Sistem zonasi mengarahkan calon peserta didik untuk mendaftar ke sekolah yang lokasinya dekat dengan domisili. Sistem ini pun menuai pro dan kontra di kalangan orangtua calon siswa.
- Wahyu
- Jumat, 21 Juni 2019 - 14:30 WIB
WowKeren - Sistem zonasi PPDB 2019 telah dibuka di beberapa daerah, namun penerapan sistem baru ini mendapat sejumlah keluhan. Menanggapi hal tersebut, Pengurus Besar Nahdlatul Ulama (PBNU) turut angkat bicara. Lembaga tersebut menilai penerapan zonasi sebenarnya dibutuhkan di Indonesia.

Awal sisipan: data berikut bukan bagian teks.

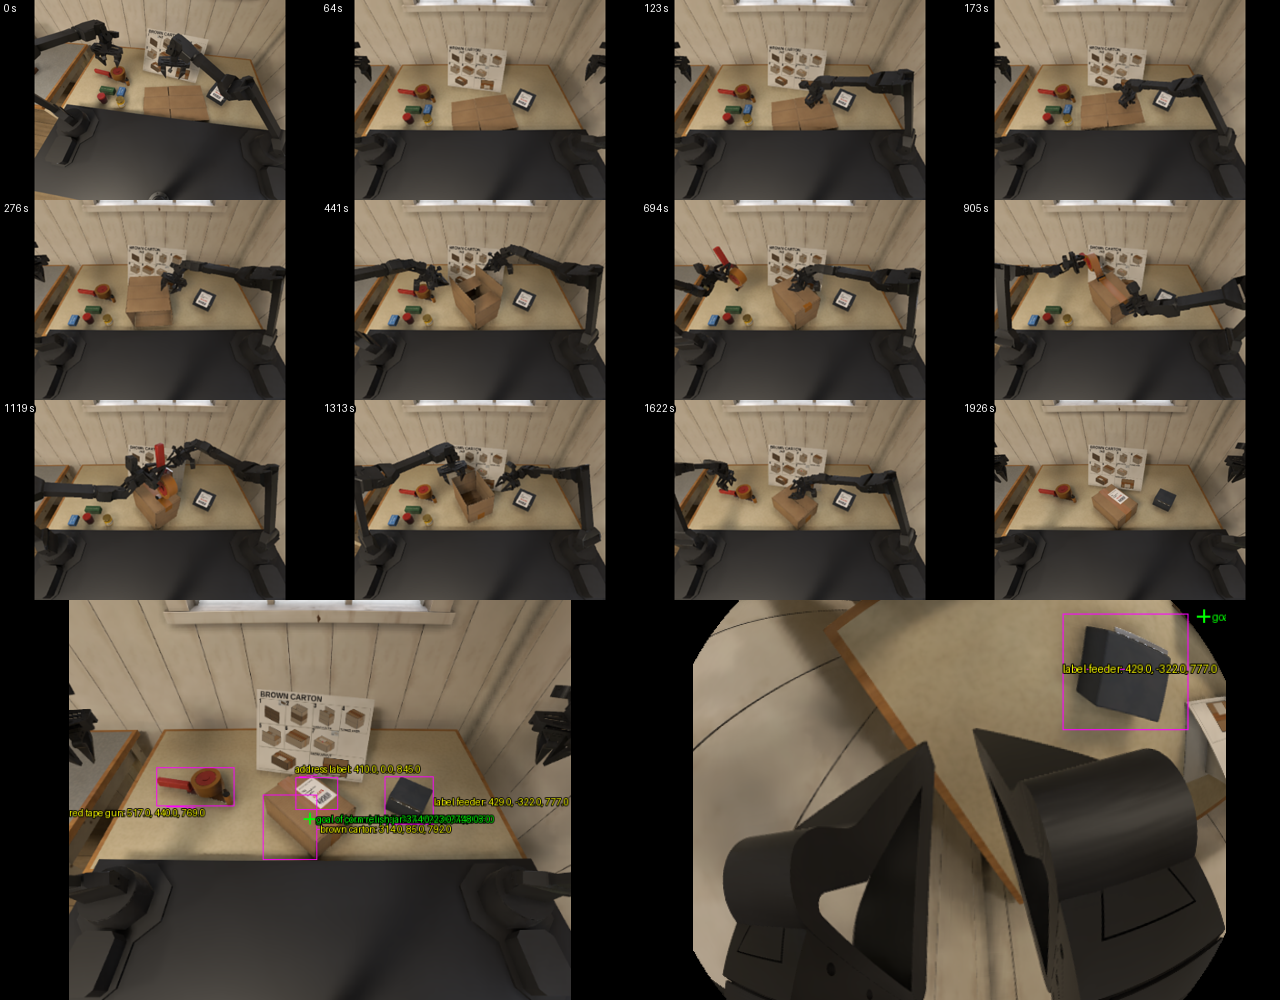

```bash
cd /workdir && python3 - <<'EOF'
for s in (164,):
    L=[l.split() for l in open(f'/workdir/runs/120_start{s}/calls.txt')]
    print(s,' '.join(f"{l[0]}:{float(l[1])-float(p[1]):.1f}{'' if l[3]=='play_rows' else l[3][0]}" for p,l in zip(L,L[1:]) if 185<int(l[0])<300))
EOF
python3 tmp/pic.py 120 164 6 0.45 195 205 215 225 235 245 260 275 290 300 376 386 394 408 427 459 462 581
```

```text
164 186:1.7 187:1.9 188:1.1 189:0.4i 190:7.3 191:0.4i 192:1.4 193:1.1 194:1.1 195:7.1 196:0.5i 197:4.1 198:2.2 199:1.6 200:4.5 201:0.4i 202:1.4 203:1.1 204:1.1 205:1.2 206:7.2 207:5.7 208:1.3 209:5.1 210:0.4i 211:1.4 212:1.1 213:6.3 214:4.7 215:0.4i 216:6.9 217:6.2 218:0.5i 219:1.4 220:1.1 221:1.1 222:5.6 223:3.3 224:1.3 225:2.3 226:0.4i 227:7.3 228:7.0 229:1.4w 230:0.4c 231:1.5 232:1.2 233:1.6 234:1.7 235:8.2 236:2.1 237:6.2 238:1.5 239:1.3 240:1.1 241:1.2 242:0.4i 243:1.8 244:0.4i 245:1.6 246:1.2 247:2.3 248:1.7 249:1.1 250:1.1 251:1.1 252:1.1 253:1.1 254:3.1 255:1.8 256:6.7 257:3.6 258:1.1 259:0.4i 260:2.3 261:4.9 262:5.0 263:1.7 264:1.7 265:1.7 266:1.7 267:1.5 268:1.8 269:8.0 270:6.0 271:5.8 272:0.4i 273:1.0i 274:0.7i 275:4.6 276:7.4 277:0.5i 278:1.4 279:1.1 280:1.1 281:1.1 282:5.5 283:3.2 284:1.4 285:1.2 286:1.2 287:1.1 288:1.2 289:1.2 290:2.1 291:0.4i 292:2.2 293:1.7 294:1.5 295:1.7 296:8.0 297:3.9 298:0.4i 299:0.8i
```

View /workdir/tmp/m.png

"Implementasi Permendikbud Nomor 51 Tahun 2018 tentang PPDB berbasis zonasi dimaksudkan untuk mengatasi kesenjangan mutu pendidikan yang selama ini terjadi di negara kita," ujar Wakil Sekretaris Jenderal (Wasekjen) PBNU Bidang Pendidikan KH. Masduki Baidlowi dalam rilis resminya (20/6).
Kendati demikian, Masduki menilai masih banyak hal yang membuat penerapan sistem zonasi di Indonesia terkesan prematur. Pasalnya ia menilai implementasi ini tidak diiringi dengan kesiapan pendukung di lapangan seperti sarana, sumber daya pendidikan, dan unsur pendidikan lainnya.
Ia pun menyebutkan empat alasan yang membuat penerapan sistem zonasi ini masih dinilai prematur. Salah satunya adalah kualitas guru yang masih di bawah standar yang diinginkan. Karena itulah masih menjamur fenomena "schooling without learning" di Indonesia.
"Problem utamanya adalah kondisi guru saat ini yang sudah terlanjur berada di bawah standar mutu," katanya. "Dan kondisi ini cukup mewabah secara nasional sehingga kebijakan zonasi ini tidak akan banyak membantu meningkatkan mutu pendidikan nasional."
Alasan kedua adalah rasio guru dan siswa yang masih kurang seimbang. Oleh karenanya peserta didik disebut masih tidak mendapatkan pelajaran dari aktivitas sekolah tersebut.
"Guru yang bermutu tidak seimbang dengan banyak murid yang hendak belajar di kelas," tuturnya. "Banyaknya lembaga-lembaga bimbingan belajar menandakan bahwa berapa minim guru yang mengajar dengan baik, sekaligus menandakan betapa banyak murid belajar tetapi tidak mengerti terhadap apa yang diajarkan guru pada si murid."
Program sertifikasi guru yang tidak berkelanjutan juga ditudingnya sebagai alasan. Walaupun premis program tersebut menjanjikan, namun tidak adanya evaluasi dan tantangan untuk meningkatkan prestasi pasca sertifikasi membuat makna program tidak terimplementasi dengan baik.
Ia pun menyoroti oknum-oknum pengajar yang hanya mengikuti proses sertifikasi demi mengejar kesejahteraan. Pasalnya guru dengan sertifikasi dapat menikmati gaji yang lebih tinggi.
Dan alasan terakhirnya adalah kebijakan zonasi ini tidak diimbangi dengan kebijakan-kebijakan lain. Ia pun kembali menekankan pentingnya meningkatkan mutu guru serta adanya sistem evaluasi yang benar untuk meningkatkan mutu pendidikan secara nasional.
"Cara terbaik untuk meningkatkan mutu pendidikan nasional ya tingkatkan mutu guru," pungkasnya. "Karena itu kebijakan sertifikasi guru harus dievaluasi, disesuaikan kembali dengan target semula, yaitu meningkatkan mutu guru dan mengadakan sistem evaluasi secara nasional dengan benar."